Le désir de soigner n’est-il pas à l’origine de la vocation de tout médecin, quand vocation il y a ? Le serment d’Hippocrate que nous enjoint-il pas à soulager la souffrance, quelque soit notre spécialité ?

L’empathie pour le salarié en souffrance est déjà un soin. Or il est la condition sine qua non d’une relation de confiance entre le médecin du travail et le salarié, relation qui permet une mobilisation des forces de ce dernier pour renverser l’éventuel processus morbide lié au travail.

D’autres temps dans la visite de médecine du travail procèdent d’une relation de soin où il n’est ni besoin de médicament, ni de scalpel.

La parole évidemment, celle qui va accompagner la personne qui souffre au travail dans le décryptage des mécanismes de sa souffrance, est une parole analysante et de ce fait la parole d’un thérapeute qui s’ignore. Au-delà des dangers physiques, chimiques, infectieux, posturaux, etc.,…la psychodynamique du travail nous a révélé comment la subjectivité, le vécu du travail dans la dimension psychosomatique de l’individu et la dimension intersubjective des relations au travail, pouvait permettre d’interpréter les comportements et les pensées parfois inintelligibles des travailleurs en souffrance. Le but premier n’était-il pas d’éclairer le salarié afin qu’il se réapproprie la situation de travail ? Or comprendre et mettre en mots avec le salarié ce qu’il produit ou ce que ses collègues rapportent, est déjà une manière de le soigner. La preuve en est qu’en sortant du cabinet médical, après un simple entretien, il n’est pas rare d’entendre : Merci pour ce que vous avez fait. Je me sens déjà mieux. Je sais ce que je dois faire maintenant. Et le sourire est sur les lèvres.

Soigner d’une autre manière encore. Rassurer lorsque le travailleur rend visite à son médecin du travail comme il va voir son coiffeur, aussi régulièrement parce que ses cheveux ne ressemblent plus qu’à un tas informe. Diminuer l’angoisse en dissipant les malentendus nés parfois de l’ignorance des autres médecins, des incapacités de certains de nos collègues de situer leur discours dans le monde mental du patient. Reprendre les discours de certains praticiens avec des mots plus simples.
Un homme est angoissé depuis des mois : son médecin traitant lui a demandé de faire une sérologie HIV au décours d’un zona précisant qu’on doit y penser chez un sujet jeune. La plupart des zonas se rencontrant chez des sujets plus âgés. Ce patient justement ne veut pas « y penser ». Son histoire personnelle fait que ce qui n’est qu’une vérification méthodique d’un médecin devient pour lui un traumatisme. Bien qu’il n’ait aucun facteur de risque pour le sida, il est persuadé en être atteint et renonce justement pour cela à faire ce contrôle sanguin. Découvrir l’insupportable vérité. Il ne passe pas un jour sans que sa pensée soit envahie par la terreur qu’il est sûrement atteint de cette grave maladie. Mes paroles arrivent à le convaincre qu’il se fait probablement du souci pour rien. Cet aspect de sa santé n’avait pas de rapport avec son travail. Aurais-je du le laisser dans le traumatisme des paroles mal comprises ?

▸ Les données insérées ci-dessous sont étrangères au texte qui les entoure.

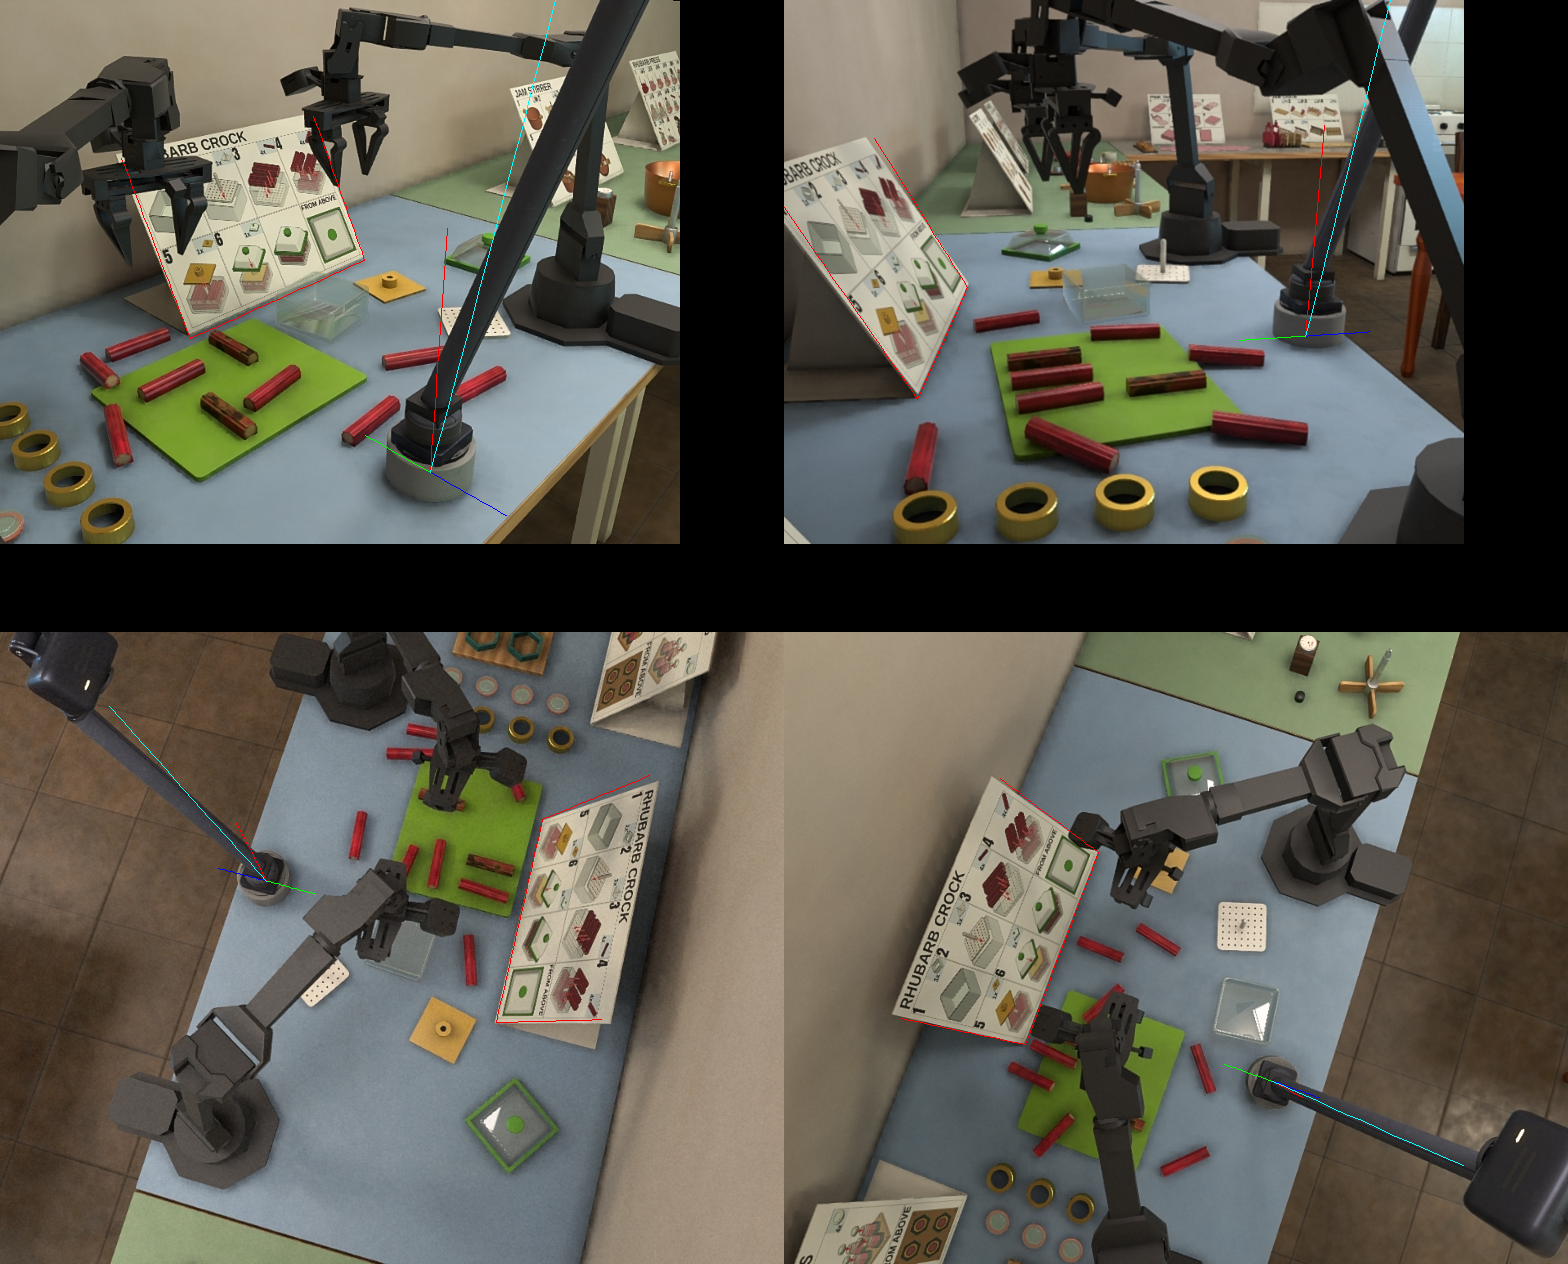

Soigner c’est aussi redresser un diagnostic mal engagé. Examiner, réorienter le salarié présentant des symptômes non compris de son médecin traitant. C’est tellement fréquent en médecine du travail. N’est-ce pas participer aux soins ? Une femme de ménage opérée à tort de la vésicule biliaire, souffrait depuis 4 ans d’une irradiation douloureuse dans l’hypochondre droit. A l’examen physique je retrouve un blocage d’une articulation sacro-iliaque avec son cortège d’irradiation douloureuse lombaire, sciatique, crurale et abdominale antérieure. Elle sera finalement soulagée après ces années d’errements et de douleurs, par un simple ostéopathe mécanicien que je lui ai conseillé.
Elle pleurait à l’idée de souffrir en reprenant son travail, et à l’idée d’être licenciée pour absentéisme prolongée. Elle était prise au piège de l’inefficacité du corps médical. Condamnée à souffrir ou à ne plus pouvoir nourrir ses 3 enfants qu’elle élevait seule. Quel médecin du travail comprenant le mécanisme de sa pathologie aurait manqué de lui donner l’information déterminante, de l’orienter à propos, sous prétexte que nous devons faire de la « prévention » et nous en tenir là ? Prévention pour quoi ? N’avons-nous pas justement prévenu le pire ? La démission promise par l’intolérable douleur. Le licenciement promis par la directrice, puis la chute dans la misère, tout cela pour un sac de linge qu’il faut hisser dans un escalier avec une posture contorsionnée. Une conséquence du travail justement…
Eh bien nous médecin du travail, nous avons fait notre travail tout en participant au soin. Nous avons évité l’inaptitude de cette employée. Nous lui avons permis de conserver son emploi tout en participant à la disparition durable de sa douleur. Le fil conducteur de tout cela n’était évidemment que le désir de soigner, le désir impérieux de la guérir.
Soigner en reconnaissant au besoin les limites de son propre champ de compétence, celui de la médecine. Accepter que la médecine ne sache pas tout ce qu’elle prétend savoir.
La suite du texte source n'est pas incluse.